Polarity – Refers to the distribution of power in the international system:
Unipolarity – One dominant global power (e.g., U.S. after the Cold War).
Bipolarity – Two dominant powers competing (e.g., U.S. vs. USSR during the Cold War).
Multipolarity – Multiple great powers exist (e.g., Europe before World War I).
Thucydides – Ancient Greek historian who analyzed power struggles in the Peloponnesian War, arguing that power politics drive conflicts.
Machiavelli – Italian political thinker who argued that rulers should prioritize power and stability, often using fear and manipulation to maintain control.
Hobbes – Believed that without a strong central authority, human life would be chaotic and violent ("state of nature"), justifying the need for a powerful government.
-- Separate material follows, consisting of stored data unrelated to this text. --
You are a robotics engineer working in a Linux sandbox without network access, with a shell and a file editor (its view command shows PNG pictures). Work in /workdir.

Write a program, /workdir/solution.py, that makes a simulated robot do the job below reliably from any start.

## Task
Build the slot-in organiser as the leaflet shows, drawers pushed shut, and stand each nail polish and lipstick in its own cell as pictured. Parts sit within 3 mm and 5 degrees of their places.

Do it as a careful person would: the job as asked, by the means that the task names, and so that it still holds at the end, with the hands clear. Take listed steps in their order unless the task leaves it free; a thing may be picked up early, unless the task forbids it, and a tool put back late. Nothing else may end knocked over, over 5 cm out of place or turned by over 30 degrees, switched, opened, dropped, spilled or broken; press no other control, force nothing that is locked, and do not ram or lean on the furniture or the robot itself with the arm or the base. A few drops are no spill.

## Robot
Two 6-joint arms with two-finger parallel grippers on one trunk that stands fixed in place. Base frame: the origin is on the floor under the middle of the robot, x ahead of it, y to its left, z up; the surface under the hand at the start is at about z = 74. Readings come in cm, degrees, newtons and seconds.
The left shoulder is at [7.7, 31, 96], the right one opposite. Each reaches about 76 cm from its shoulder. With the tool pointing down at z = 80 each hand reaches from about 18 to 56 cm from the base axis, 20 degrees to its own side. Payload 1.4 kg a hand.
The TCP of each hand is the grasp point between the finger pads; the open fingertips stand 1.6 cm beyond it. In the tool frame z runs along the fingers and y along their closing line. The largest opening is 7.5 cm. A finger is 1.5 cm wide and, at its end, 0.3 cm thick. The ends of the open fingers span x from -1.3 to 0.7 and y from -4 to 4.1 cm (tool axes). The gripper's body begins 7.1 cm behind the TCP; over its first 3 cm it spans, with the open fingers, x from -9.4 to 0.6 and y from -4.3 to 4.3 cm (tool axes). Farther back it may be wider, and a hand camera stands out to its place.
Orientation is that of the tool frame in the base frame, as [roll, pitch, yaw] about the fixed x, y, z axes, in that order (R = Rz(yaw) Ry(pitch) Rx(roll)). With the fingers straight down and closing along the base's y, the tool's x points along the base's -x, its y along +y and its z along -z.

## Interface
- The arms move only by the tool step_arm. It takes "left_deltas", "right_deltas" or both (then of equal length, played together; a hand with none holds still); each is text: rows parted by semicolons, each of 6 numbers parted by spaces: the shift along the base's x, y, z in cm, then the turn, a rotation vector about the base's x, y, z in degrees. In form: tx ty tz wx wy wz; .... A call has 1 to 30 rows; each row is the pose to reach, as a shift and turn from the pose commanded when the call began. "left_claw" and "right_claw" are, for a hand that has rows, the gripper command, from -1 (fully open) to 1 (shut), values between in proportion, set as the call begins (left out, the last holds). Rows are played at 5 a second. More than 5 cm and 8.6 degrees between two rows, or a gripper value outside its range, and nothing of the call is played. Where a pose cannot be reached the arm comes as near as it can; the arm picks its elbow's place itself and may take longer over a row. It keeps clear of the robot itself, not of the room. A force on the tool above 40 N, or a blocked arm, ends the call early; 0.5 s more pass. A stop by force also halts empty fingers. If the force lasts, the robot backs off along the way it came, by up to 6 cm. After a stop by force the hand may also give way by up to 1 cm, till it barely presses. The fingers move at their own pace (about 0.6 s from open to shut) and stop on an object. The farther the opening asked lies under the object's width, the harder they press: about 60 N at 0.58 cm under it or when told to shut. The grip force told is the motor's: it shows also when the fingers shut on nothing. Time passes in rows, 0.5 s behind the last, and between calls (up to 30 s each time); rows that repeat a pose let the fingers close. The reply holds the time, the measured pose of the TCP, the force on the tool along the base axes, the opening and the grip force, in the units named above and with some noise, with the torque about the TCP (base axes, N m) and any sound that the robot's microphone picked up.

Kenneth Waltz – Argued that the international system is anarchic (no overarching authority), and the structure of the system, rather than human nature, determines state behavior.
Offensive Realists – Believe that states are always seeking to gain more power to ensure security. They argue that expansion and dominance are necessary for survival.
Defensive Realists – Believe that states seek enough power to ensure security but do not necessarily aim for dominance, as aggressive expansion can provoke counterbalancing.
Balancing – Countries join together to counter a stronger power (e.g., NATO against the Soviet Union).
Bandwagoning – Weaker states align with a stronger power for protection or benefits.
Internal Balancing – A state strengthens its own military capabilities to deter threats.
External Balancing – A state forms alliances to boost its security against a stronger rival.
Waltz’s View on Nuclear Weapons – Believed nuclear weapons promote stability because of the concept of Mutual Assured Destruction (MAD)—if two nuclear-armed states go to war, both will be destroyed, deterring conflict.
Iran & Nuclear Weapons – Waltz controversially argued that if Iran obtained nuclear weapons, it might create stability in the Middle East by discouraging attacks from other countries.